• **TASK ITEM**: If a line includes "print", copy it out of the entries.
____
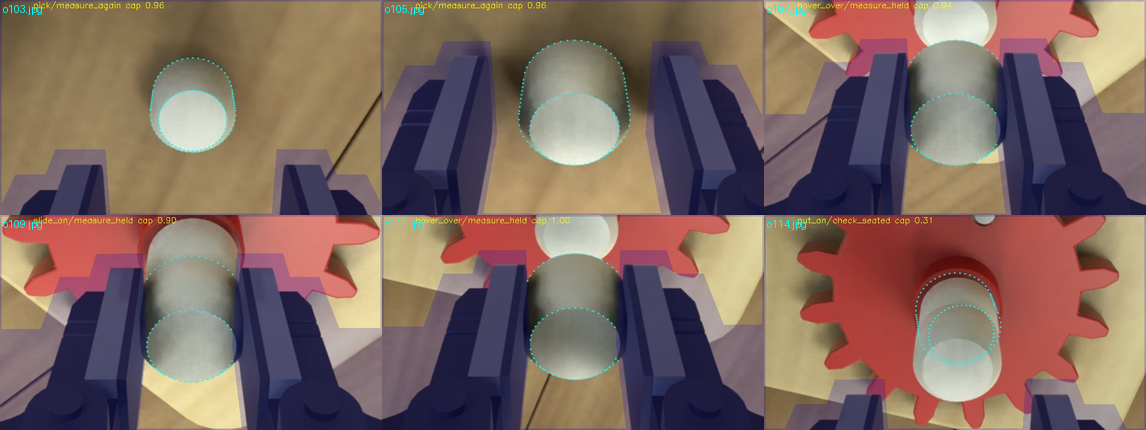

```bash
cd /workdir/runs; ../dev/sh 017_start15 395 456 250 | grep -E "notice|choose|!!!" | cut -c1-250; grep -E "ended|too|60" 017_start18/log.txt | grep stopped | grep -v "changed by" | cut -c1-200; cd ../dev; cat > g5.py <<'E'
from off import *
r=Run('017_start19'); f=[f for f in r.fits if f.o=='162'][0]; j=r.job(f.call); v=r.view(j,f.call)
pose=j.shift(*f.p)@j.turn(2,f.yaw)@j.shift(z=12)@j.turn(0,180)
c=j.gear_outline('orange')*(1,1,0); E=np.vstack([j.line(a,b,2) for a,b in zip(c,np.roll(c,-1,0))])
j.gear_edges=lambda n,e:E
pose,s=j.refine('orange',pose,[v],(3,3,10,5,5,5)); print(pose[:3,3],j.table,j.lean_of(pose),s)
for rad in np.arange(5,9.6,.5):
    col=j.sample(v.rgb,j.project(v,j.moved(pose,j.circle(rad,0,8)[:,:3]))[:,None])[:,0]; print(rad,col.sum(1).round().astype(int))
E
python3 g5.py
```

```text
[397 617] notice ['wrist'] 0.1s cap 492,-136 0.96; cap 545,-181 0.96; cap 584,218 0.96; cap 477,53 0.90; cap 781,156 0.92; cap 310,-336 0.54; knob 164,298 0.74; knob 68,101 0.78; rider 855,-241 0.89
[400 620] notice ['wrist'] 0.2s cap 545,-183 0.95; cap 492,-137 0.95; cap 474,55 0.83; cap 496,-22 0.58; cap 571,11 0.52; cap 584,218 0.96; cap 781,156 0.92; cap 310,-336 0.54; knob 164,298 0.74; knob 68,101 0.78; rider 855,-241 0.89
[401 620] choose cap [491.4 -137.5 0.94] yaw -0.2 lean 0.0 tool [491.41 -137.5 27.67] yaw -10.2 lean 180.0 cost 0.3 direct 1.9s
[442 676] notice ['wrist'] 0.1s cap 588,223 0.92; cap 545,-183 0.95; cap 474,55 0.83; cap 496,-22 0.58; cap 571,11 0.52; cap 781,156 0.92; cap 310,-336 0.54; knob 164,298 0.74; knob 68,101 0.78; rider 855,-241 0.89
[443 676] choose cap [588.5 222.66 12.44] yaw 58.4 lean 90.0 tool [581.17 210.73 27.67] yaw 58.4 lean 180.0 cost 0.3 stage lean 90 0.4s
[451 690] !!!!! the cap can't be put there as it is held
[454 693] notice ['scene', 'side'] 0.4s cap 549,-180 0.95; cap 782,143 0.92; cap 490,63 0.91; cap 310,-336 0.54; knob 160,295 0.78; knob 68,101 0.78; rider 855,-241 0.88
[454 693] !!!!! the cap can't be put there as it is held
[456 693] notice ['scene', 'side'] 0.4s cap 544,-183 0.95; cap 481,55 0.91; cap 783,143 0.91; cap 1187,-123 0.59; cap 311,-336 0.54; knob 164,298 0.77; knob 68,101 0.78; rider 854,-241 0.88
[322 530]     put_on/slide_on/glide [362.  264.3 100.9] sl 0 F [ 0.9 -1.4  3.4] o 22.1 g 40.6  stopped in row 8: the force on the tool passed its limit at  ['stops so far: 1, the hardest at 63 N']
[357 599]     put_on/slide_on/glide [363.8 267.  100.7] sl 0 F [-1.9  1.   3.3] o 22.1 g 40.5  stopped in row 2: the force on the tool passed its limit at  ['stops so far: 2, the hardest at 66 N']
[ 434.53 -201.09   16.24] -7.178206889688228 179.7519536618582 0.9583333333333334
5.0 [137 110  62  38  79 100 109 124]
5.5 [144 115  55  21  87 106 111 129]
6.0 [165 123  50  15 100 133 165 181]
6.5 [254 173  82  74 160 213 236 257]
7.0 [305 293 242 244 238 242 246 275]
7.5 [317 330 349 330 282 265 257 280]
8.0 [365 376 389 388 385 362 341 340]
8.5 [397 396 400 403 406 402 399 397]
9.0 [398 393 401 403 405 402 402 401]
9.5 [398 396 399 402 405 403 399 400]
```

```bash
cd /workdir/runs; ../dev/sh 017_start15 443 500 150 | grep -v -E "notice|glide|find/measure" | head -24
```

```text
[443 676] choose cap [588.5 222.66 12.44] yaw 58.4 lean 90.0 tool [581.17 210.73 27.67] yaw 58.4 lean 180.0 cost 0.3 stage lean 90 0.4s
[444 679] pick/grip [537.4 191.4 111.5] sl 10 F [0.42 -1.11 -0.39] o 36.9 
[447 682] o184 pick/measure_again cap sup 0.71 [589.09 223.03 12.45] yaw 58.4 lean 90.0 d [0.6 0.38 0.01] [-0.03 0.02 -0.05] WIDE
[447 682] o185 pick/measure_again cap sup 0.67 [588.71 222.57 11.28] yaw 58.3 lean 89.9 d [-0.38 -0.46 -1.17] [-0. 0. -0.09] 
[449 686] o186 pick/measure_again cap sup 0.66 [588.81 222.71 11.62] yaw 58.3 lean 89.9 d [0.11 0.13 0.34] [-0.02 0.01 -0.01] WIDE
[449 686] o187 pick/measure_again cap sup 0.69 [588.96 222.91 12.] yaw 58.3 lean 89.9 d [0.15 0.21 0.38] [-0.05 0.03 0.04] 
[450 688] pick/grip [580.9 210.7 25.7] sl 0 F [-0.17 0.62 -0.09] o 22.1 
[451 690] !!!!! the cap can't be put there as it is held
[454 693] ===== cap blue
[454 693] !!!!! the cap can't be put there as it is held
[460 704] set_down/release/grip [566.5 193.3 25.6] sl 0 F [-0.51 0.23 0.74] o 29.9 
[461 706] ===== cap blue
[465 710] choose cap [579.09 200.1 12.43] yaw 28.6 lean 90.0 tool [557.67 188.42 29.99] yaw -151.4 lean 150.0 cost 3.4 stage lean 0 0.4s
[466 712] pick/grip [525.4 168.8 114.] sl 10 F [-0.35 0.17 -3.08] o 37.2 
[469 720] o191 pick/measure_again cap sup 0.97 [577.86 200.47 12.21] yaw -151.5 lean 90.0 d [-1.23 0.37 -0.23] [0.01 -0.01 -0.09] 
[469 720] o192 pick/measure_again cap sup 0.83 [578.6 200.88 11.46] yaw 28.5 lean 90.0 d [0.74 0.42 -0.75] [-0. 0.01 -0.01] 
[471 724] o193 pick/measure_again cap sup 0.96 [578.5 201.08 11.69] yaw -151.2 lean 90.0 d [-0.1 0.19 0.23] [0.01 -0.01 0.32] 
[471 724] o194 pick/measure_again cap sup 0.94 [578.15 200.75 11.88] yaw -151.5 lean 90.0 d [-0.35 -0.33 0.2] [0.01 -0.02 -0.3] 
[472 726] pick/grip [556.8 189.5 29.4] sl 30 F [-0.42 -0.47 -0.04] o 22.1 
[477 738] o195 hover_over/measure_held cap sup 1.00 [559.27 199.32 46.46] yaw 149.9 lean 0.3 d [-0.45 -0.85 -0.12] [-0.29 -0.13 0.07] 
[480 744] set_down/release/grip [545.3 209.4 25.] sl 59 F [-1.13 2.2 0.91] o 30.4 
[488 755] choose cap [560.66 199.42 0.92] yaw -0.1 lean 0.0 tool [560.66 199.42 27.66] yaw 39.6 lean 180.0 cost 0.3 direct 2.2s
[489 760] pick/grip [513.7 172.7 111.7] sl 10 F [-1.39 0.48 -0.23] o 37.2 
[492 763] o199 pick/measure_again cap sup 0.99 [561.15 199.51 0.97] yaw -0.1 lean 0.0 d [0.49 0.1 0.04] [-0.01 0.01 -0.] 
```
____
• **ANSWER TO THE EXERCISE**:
pose,s=j.refine('orange',pose,[v],(3,3,10,5,5,5)); print(pose[:3,3],j.table,j.lean_of(pose),s)
    col=j.sample(v.rgb,j.project(v,j.moved(pose,j.circle(rad,0,8)[:,:3]))[:,None])[:,0]; print(rad,col.sum(1).round().astype(int))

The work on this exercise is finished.